In [insert] Boy, Danez Smith wrestles with having a (black, gay) body that the (white, straight) world wants to annihilate. In his poems, black boys are aware that they “came out the womb obituary scribed on the backside of [their] birth certificate.” The never-ending list of police shootings and the history of lynching hum in the background of poems like “Alternate Names for Black Boys,” in which the suggestions include “guilty until proven dead” and “what once passed for kindling.” But the book considers other types of violence as well: the violence demanded of men, the violence men do to each other, and what violence wreaks on those who practice it. “Faggot or When the Front Goes Up,” begins with a boy with “feathers for muscles” who by the bottom of the page has “turned action figure” after being repeatedly shamed by his grandfather. The boy has to hurt others to save himself from the violence directed toward male bodies that challenge gender norms. He survives as “a boy who swung to keep from singing.”

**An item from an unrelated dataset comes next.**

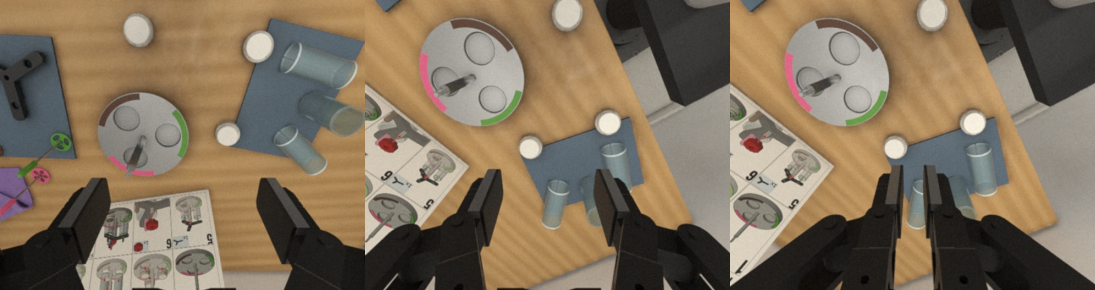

[insert] Boy is Smith’s first full-length collection. The poems run the gambit from prose poems, free verse, and his own invented forms. One poem is a series of letters to the wife of the speaker’s white john. Towards the end of the book, a modified sestina form that stretches over eight parts. Firmly rooted in the body, many poems mix sexuality, violence, and religious language. Smith builds intensity through rhythm and repetition, as in “Craigslist Hook-Ups,” which begins “forgive me father, for I have called another man daddy.” Another poem, “Genesissy,” begins with the story of “the first snap, the hand’s humble attempt at thunder” and ends with the funeral of a genderqueer child told in a series of “begats”: “his aunt’s disgusted head shake/begat the world that killed/the not a boy-child.” “Genesissy” transforms from a prose poem to free verse that bursts across the page, to the block of the final six lines that tell us the annihilation of the child defies even God.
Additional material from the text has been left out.